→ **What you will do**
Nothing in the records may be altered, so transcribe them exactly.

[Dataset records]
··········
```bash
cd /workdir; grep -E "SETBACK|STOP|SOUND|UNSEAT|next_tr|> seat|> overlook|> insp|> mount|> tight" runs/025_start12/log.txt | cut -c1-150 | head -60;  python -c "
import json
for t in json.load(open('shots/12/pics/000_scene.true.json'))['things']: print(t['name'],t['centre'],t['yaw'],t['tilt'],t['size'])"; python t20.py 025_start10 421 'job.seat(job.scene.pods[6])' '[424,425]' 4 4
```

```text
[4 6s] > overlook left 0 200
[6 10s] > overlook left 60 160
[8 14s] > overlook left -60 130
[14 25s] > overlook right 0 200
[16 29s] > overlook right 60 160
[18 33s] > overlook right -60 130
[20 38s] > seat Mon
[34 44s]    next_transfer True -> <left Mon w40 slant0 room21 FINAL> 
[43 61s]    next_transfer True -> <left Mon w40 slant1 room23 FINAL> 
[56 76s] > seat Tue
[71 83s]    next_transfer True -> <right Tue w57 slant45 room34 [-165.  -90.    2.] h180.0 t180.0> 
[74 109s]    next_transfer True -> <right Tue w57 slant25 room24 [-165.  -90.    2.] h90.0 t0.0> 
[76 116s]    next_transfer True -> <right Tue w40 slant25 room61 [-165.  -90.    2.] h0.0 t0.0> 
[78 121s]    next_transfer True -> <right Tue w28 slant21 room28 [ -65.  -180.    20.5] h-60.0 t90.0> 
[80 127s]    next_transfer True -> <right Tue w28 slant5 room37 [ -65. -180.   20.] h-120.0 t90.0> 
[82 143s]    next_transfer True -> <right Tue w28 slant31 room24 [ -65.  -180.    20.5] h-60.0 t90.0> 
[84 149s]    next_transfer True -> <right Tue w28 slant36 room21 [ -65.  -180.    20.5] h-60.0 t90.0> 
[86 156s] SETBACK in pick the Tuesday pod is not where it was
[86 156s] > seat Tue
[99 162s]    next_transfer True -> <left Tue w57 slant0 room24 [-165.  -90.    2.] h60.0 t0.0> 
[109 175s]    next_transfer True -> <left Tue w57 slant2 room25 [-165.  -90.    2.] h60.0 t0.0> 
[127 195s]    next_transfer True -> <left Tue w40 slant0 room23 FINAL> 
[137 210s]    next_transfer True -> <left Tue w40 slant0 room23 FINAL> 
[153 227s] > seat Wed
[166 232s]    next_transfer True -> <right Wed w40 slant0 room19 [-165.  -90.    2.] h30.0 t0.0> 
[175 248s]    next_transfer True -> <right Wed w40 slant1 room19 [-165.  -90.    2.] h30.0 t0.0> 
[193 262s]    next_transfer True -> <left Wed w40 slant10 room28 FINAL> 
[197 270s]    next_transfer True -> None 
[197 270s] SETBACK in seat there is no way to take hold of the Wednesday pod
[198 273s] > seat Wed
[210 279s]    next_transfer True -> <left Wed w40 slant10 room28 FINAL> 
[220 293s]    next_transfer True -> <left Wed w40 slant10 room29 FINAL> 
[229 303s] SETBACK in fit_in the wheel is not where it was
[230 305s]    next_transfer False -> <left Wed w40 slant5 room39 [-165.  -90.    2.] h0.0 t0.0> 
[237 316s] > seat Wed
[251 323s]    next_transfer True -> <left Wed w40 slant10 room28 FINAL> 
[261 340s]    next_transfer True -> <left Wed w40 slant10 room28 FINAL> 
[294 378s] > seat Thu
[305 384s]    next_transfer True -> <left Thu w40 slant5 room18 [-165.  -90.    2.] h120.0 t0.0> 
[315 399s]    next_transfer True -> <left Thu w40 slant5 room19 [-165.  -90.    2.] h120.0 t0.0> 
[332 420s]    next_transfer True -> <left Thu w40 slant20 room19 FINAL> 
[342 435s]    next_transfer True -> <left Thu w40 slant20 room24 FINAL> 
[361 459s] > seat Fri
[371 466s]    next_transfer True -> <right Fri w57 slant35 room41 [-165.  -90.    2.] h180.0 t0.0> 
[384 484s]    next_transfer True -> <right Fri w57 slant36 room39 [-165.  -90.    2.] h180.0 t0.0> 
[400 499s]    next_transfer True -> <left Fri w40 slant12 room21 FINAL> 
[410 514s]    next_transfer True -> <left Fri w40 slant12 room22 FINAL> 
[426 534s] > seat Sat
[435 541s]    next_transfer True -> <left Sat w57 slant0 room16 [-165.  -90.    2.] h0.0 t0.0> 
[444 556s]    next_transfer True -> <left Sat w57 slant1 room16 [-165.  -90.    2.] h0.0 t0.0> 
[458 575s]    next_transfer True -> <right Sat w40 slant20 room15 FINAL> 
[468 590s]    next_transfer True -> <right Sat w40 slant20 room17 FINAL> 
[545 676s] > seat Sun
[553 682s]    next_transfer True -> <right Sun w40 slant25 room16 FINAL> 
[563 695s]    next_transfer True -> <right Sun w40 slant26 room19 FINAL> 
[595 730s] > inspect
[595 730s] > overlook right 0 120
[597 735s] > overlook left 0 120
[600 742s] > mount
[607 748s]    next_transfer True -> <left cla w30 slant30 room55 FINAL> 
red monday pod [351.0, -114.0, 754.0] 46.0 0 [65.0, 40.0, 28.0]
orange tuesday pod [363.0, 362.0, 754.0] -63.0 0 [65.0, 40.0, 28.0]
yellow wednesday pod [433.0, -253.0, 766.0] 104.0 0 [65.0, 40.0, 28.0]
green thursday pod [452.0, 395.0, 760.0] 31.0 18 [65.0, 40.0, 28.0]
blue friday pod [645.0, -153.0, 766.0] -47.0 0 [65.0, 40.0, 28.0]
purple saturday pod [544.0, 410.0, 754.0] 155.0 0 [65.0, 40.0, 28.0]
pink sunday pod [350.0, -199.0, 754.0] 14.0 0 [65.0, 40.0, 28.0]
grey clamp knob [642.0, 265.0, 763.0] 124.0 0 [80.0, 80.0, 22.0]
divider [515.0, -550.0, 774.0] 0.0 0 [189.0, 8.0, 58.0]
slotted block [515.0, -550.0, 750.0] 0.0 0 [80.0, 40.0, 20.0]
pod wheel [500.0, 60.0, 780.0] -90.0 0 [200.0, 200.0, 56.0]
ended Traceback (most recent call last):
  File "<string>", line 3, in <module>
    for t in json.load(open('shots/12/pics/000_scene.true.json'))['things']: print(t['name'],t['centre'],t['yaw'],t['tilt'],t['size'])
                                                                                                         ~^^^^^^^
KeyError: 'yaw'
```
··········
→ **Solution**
```bash
cd /workdir; grep -E "SETBACK|STOP|SOUND|UNSEAT|next_tr|> seat|> overlook|> insp|> mount|> tight" runs/025_start12/log.txt | cut -c1-150 | head -60;  python -c "
import json
for t in json.load(open('shots/12/pics/000_scene.true.json'))['things']: print(t['name'],t['centre'],t['yaw'],t['tilt'],t['size'])"; python t20.py 025_start10 421 'job.seat(job.scene.pods[6])' '[424,425]' 4 4
```

```text
[4 6s] > overlook left 0 200
[6 10s] > overlook left 60 160
[8 14s] > overlook left -60 130
[14 25s] > overlook right 0 200
[16 29s] > overlook right 60 160
[18 33s] > overlook right -60 130
[20 38s] > seat Mon
[34 44s]    next_transfer True -> <left Mon w40 slant0 room21 FINAL> 
[43 61s]    next_transfer True -> <left Mon w40 slant1 room23 FINAL> 
[56 76s] > seat Tue
[71 83s]    next_transfer True -> <right Tue w57 slant45 room34 [-165.  -90.    2.] h180.0 t180.0> 
[74 109s]    next_transfer True -> <right Tue w57 slant25 room24 [-165.  -90.    2.] h90.0 t0.0> 
[76 116s]    next_transfer True -> <right Tue w40 slant25 room61 [-165.  -90.    2.] h0.0 t0.0> 
[78 121s]    next_transfer True -> <right Tue w28 slant21 room28 [ -65.  -180.    20.5] h-60.0 t90.0> 
[80 127s]    next_transfer True -> <right Tue w28 slant5 room37 [ -65. -180.   20.] h-120.0 t90.0> 
[82 143s]    next_transfer True -> <right Tue w28 slant31 room24 [ -65.  -180.    20.5] h-60.0 t90.0> 
[84 149s]    next_transfer True -> <right Tue w28 slant36 room21 [ -65.  -180.    20.5] h-60.0 t90.0> 
[86 156s] SETBACK in pick the Tuesday pod is not where it was
[86 156s] > seat Tue
[99 162s]    next_transfer True -> <left Tue w57 slant0 room24 [-165.  -90.    2.] h60.0 t0.0> 
[109 175s]    next_transfer True -> <left Tue w57 slant2 room25 [-165.  -90.    2.] h60.0 t0.0> 
[127 195s]    next_transfer True -> <left Tue w40 slant0 room23 FINAL> 
[137 210s]    next_transfer True -> <left Tue w40 slant0 room23 FINAL> 
[153 227s] > seat Wed
[166 232s]    next_transfer True -> <right Wed w40 slant0 room19 [-165.  -90.    2.] h30.0 t0.0> 
[175 248s]    next_transfer True -> <right Wed w40 slant1 room19 [-165.  -90.    2.] h30.0 t0.0> 
[193 262s]    next_transfer True -> <left Wed w40 slant10 room28 FINAL> 
[197 270s]    next_transfer True -> None 
[197 270s] SETBACK in seat there is no way to take hold of the Wednesday pod
[198 273s] > seat Wed
[210 279s]    next_transfer True -> <left Wed w40 slant10 room28 FINAL> 
[220 293s]    next_transfer True -> <left Wed w40 slant10 room29 FINAL> 
[229 303s] SETBACK in fit_in the wheel is not where it was
[230 305s]    next_transfer False -> <left Wed w40 slant5 room39 [-165.  -90.    2.] h0.0 t0.0> 
[237 316s] > seat Wed
[251 323s]    next_transfer True -> <left Wed w40 slant10 room28 FINAL> 
[261 340s]    next_transfer True -> <left Wed w40 slant10 room28 FINAL> 
[294 378s] > seat Thu
[305 384s]    next_transfer True -> <left Thu w40 slant5 room18 [-165.  -90.    2.] h120.0 t0.0> 
[315 399s]    next_transfer True -> <left Thu w40 slant5 room19 [-165.  -90.    2.] h120.0 t0.0> 
[332 420s]    next_transfer True -> <left Thu w40 slant20 room19 FINAL> 
[342 435s]    next_transfer True -> <left Thu w40 slant20 room24 FINAL> 
[361 459s] > seat Fri
[371 466s]    next_transfer True -> <right Fri w57 slant35 room41 [-165.  -90.    2.] h180.0 t0.0> 
[384 484s]    next_transfer True -> <right Fri w57 slant36 room39 [-165.  -90.    2.] h180.0 t0.0> 
[400 499s]    next_transfer True -> <left Fri w40 slant12 room21 FINAL> 
[410 514s]    next_transfer True -> <left Fri w40 slant12 room22 FINAL> 
[426 534s] > seat Sat
[435 541s]    next_transfer True -> <left Sat w57 slant0 room16 [-165.  -90.    2.] h0.0 t0.0> 
[444 556s]    next_transfer True -> <left Sat w57 slant1 room16 [-165.  -90.    2.] h0.0 t0.0> 
[458 575s]    next_transfer True -> <right Sat w40 slant20 room15 FINAL> 
[468 590s]    next_transfer True -> <right Sat w40 slant20 room17 FINAL> 
[545 676s] > seat Sun
[553 682s]    next_transfer True -> <right Sun w40 slant25 room16 FINAL> 
[563 695s]    next_transfer True -> <right Sun w40 slant26 room19 FINAL> 
[595 730s] > inspect
[595 730s] > overlook right 0 120
[597 735s] > overlook left 0 120
[600 742s] > mount
[607 748s]    next_transfer True -> <left cla w30 slant30 room55 FINAL> 
red monday pod [351.0, -114.0, 754.0] 46.0 0 [65.0, 40.0, 28.0]
orange tuesday pod [363.0, 362.0, 754.0] -63.0 0 [65.0, 40.0, 28.0]
yellow wednesday pod [433.0, -253.0, 766.0] 104.0 0 [65.0, 40.0, 28.0]
green thursday pod [452.0, 395.0, 760.0] 31.0 18 [65.0, 40.0, 28.0]
blue friday pod [645.0, -153.0, 766.0] -47.0 0 [65.0, 40.0, 28.0]
purple saturday pod [544.0, 410.0, 754.0] 155.0 0 [65.0, 40.0, 28.0]
pink sunday pod [350.0, -199.0, 754.0] 14.0 0 [65.0, 40.0, 28.0]
grey clamp knob [642.0, 265.0, 763.0] 124.0 0 [80.0, 80.0, 22.0]
divider [515.0, -550.0, 774.0] 0.0 0 [189.0, 8.0, 58.0]
slotted block [515.0, -550.0, 750.0] 0.0 0 [80.0, 40.0, 20.0]
pod wheel [500.0, 60.0, 780.0] -90.0 0 [200.0, 200.0, 56.0]
ended Traceback (most recent call last):
  File "<string>", line 3, in <module>
    for t in json.load(open('shots/12/pics/000_scene.true.json'))['things']: print(t['name'],t['centre'],t['yaw'],t['tilt'],t['size'])
                                                                                                         ~^^^^^^^
KeyError: 'yaw'
```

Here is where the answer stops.